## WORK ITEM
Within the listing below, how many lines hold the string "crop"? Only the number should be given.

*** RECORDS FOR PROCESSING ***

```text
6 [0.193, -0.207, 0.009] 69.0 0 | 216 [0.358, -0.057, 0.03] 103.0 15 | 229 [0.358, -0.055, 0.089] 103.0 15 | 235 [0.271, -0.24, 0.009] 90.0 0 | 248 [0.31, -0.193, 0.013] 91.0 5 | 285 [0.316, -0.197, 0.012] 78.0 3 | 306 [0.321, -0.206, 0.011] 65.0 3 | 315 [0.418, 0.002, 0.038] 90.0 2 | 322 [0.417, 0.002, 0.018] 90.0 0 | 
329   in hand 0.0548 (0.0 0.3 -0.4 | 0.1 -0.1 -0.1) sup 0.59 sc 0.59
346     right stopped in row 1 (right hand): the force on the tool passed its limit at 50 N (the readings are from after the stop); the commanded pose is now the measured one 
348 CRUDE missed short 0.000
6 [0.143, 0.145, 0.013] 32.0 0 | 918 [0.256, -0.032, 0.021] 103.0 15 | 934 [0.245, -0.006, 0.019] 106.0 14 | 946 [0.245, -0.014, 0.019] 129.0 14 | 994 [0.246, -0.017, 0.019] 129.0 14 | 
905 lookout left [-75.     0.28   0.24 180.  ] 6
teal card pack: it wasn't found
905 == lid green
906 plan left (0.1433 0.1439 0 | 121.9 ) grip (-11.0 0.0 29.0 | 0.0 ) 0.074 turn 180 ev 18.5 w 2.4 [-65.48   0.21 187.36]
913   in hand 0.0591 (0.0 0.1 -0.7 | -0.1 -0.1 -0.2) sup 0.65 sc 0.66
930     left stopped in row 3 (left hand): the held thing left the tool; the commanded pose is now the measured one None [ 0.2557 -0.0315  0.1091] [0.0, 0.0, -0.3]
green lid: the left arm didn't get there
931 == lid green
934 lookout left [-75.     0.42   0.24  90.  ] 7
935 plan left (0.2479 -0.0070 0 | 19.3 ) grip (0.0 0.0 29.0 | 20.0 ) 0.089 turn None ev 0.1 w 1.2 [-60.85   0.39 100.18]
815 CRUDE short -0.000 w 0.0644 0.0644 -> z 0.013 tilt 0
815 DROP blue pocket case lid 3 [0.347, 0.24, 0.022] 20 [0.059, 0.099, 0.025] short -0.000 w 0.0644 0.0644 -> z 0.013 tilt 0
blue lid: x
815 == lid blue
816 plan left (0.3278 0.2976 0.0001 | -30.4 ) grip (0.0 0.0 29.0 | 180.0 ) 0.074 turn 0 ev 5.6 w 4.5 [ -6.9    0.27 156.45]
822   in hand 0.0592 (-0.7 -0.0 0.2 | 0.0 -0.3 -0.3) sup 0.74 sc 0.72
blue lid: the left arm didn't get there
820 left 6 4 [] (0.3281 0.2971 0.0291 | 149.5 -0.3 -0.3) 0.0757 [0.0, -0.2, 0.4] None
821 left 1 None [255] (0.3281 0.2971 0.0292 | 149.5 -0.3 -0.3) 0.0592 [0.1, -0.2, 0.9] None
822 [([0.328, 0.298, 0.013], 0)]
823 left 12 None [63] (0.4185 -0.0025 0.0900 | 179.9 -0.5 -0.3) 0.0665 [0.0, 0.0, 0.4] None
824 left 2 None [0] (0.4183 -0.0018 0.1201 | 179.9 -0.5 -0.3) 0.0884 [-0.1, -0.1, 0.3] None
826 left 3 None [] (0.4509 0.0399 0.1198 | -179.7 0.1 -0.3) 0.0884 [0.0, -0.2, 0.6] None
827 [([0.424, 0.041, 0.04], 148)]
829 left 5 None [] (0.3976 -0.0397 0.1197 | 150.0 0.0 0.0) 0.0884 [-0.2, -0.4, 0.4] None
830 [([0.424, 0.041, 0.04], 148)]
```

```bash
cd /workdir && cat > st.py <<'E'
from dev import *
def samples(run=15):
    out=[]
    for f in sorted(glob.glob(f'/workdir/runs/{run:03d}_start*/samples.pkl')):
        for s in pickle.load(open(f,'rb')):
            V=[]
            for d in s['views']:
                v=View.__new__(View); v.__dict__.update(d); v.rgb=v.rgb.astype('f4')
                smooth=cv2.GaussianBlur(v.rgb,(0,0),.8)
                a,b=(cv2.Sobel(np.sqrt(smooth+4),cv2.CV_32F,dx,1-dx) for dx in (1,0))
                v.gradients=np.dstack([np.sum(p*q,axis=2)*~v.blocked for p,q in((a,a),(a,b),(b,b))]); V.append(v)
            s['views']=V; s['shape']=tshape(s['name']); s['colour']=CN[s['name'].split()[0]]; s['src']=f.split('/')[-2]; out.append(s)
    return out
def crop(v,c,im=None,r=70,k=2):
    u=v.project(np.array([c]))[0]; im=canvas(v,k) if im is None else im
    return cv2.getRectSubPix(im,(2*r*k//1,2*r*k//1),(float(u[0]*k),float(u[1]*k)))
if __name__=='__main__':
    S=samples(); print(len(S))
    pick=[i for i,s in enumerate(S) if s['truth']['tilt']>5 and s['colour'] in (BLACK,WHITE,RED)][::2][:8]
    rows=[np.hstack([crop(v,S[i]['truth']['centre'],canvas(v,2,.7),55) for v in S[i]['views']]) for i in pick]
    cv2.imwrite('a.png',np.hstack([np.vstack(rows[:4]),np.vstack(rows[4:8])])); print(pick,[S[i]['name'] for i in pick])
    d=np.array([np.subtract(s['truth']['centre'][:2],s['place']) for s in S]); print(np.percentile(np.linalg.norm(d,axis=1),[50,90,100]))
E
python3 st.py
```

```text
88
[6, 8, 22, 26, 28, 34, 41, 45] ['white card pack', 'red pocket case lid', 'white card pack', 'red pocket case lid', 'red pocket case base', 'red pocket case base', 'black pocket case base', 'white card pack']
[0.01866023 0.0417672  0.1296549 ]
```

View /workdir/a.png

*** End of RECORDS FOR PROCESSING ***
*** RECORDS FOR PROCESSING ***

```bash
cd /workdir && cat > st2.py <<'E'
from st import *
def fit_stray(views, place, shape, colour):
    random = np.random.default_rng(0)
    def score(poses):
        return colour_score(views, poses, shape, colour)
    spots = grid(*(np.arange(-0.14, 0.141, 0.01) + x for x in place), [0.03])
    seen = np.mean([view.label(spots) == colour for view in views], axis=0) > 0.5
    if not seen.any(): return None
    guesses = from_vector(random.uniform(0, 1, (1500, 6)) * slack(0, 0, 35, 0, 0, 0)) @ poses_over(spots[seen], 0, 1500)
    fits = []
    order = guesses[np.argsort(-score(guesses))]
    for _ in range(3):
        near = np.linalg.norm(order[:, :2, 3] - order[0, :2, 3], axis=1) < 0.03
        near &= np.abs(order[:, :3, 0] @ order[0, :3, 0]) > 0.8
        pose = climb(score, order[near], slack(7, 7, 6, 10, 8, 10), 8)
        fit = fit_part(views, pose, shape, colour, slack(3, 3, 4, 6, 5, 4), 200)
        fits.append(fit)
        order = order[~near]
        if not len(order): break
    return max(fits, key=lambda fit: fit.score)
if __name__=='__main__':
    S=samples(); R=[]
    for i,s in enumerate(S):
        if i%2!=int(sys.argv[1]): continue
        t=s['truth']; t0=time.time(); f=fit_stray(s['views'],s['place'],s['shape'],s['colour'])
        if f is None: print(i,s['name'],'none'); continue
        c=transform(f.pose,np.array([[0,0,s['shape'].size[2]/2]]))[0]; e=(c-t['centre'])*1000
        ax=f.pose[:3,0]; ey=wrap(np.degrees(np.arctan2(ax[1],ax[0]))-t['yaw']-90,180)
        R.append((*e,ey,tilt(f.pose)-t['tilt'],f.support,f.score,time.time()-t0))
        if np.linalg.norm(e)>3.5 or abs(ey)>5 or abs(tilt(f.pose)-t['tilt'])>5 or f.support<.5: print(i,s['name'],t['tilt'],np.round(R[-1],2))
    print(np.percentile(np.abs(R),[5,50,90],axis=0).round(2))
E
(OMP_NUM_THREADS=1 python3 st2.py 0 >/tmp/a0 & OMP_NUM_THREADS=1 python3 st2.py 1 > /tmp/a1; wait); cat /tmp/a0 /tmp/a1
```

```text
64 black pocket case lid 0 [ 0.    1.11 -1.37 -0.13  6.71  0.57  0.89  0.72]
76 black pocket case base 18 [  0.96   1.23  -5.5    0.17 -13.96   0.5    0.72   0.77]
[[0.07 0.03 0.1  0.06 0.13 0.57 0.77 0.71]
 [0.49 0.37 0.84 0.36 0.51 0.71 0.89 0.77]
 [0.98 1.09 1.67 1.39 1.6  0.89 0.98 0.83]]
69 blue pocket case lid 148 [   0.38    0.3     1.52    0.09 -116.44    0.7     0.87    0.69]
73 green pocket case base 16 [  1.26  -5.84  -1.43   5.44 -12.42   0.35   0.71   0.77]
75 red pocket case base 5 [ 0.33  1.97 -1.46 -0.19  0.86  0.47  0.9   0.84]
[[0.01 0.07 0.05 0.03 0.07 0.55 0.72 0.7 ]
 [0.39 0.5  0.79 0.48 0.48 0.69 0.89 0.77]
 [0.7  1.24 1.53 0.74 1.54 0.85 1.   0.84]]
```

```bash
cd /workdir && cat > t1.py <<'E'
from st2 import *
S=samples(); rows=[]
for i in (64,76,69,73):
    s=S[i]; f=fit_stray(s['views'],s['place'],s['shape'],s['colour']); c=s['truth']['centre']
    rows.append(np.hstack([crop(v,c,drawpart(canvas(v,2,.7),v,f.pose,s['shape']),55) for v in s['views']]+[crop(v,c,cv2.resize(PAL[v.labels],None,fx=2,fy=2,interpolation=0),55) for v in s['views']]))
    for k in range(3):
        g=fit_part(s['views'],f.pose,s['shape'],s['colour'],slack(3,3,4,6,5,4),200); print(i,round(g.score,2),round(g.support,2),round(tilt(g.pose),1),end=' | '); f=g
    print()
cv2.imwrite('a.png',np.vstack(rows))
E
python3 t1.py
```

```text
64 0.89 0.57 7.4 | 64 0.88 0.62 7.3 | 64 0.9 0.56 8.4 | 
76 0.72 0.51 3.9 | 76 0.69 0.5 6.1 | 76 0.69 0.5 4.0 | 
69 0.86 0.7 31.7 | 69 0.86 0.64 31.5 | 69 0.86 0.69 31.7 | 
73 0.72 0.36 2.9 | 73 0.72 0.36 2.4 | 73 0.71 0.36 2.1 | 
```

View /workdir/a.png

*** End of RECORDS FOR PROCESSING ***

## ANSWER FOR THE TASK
3